A simple challenge: Given a two-dimensional matrix (an array of arrays) of real numbers, compute the determinant.

The determinant of a matrix is a mathematical construct used in many applications, such as solving polynomial equations, identifying the invertibility of the matrix, and finding the scaling factor under a matrix transformation. For more information about it, see this Wikipedia entry.

There are a couple of different ways to compute the determinant, and it is up to you how you implement it.

For instance, you may compute it using the Laplace expansion, a recursive algorithm which goes

1. Pick a row or column.
3. For each entry of the row/column:
1. Create a new matrix with the row and column of the entry removed.
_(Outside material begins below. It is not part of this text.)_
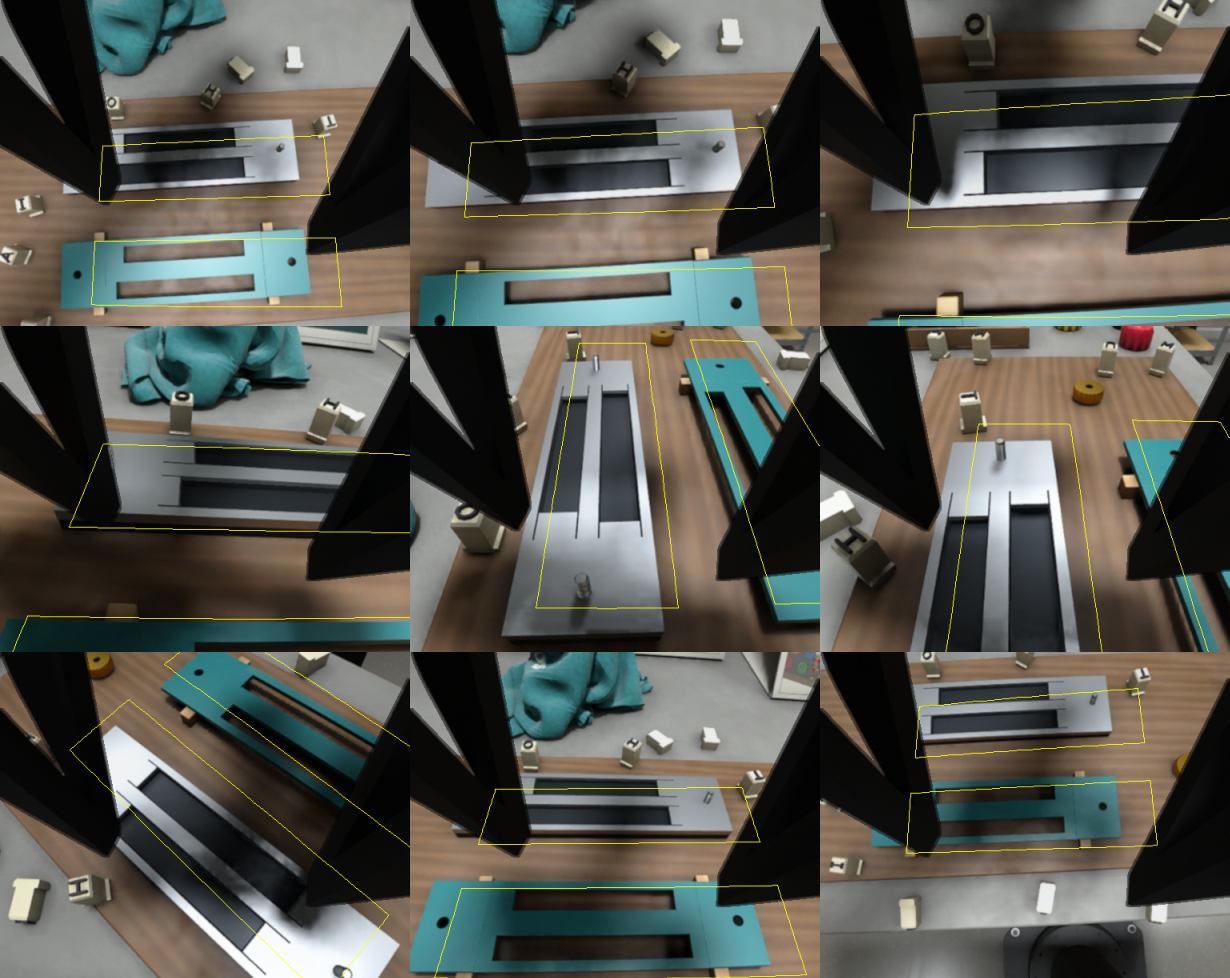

This new matrix is a square matrix of size one less that the original.
2. Compute the determinant of that smaller matrix.
3. Multiply that determinant by the entry.
4. If the row index plus the column index is even, add it to the sum, otherwise, subtract it.
4. The final sum is the determinant.

As an example, here is an ungolfed implementation along the first column.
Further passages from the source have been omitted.